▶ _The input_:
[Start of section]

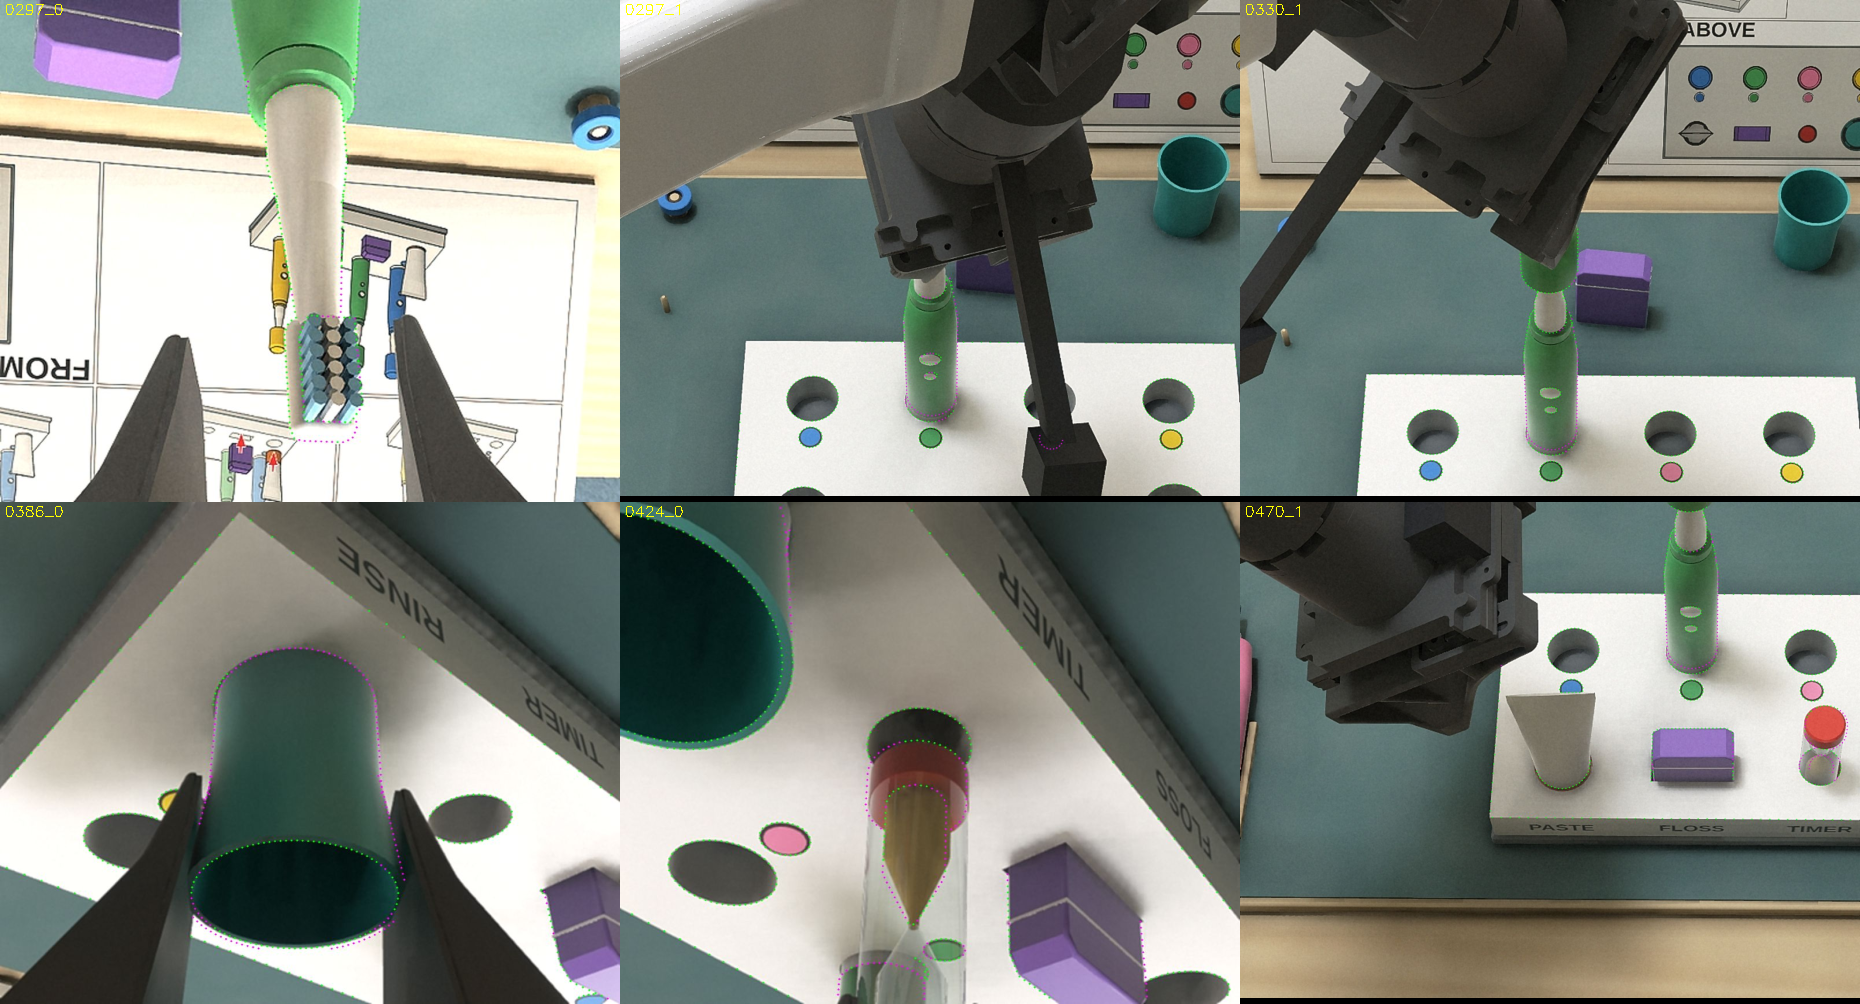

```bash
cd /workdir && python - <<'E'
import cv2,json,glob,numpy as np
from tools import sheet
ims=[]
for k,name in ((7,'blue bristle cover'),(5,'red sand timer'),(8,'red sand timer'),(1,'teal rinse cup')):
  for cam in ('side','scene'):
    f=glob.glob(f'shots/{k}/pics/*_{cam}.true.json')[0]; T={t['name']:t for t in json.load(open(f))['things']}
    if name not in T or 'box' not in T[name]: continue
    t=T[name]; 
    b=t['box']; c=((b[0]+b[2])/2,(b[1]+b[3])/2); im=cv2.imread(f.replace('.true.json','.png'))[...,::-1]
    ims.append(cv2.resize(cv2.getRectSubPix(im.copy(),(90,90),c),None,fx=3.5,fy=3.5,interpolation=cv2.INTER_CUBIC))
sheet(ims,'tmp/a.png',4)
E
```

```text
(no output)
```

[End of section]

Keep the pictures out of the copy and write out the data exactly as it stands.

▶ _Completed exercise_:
```bash
cd /workdir && python - <<'E'
import cv2,json,glob,numpy as np
from tools import sheet
ims=[]
for k,name in ((7,'blue bristle cover'),(5,'red sand timer'),(8,'red sand timer'),(1,'teal rinse cup')):
  for cam in ('side','scene'):
    f=glob.glob(f'shots/{k}/pics/*_{cam}.true.json')[0]; T={t['name']:t for t in json.load(open(f))['things']}
    if name not in T or 'box' not in T[name]: continue
    t=T[name]; 
    b=t['box']; c=((b[0]+b[2])/2,(b[1]+b[3])/2); im=cv2.imread(f.replace('.true.json','.png'))[...,::-1]
    ims.append(cv2.resize(cv2.getRectSubPix(im.copy(),(90,90),c),None,fx=3.5,fy=3.5,interpolation=cv2.INTER_CUBIC))
sheet(ims,'tmp/a.png',4)
E
```

```text
(no output)
```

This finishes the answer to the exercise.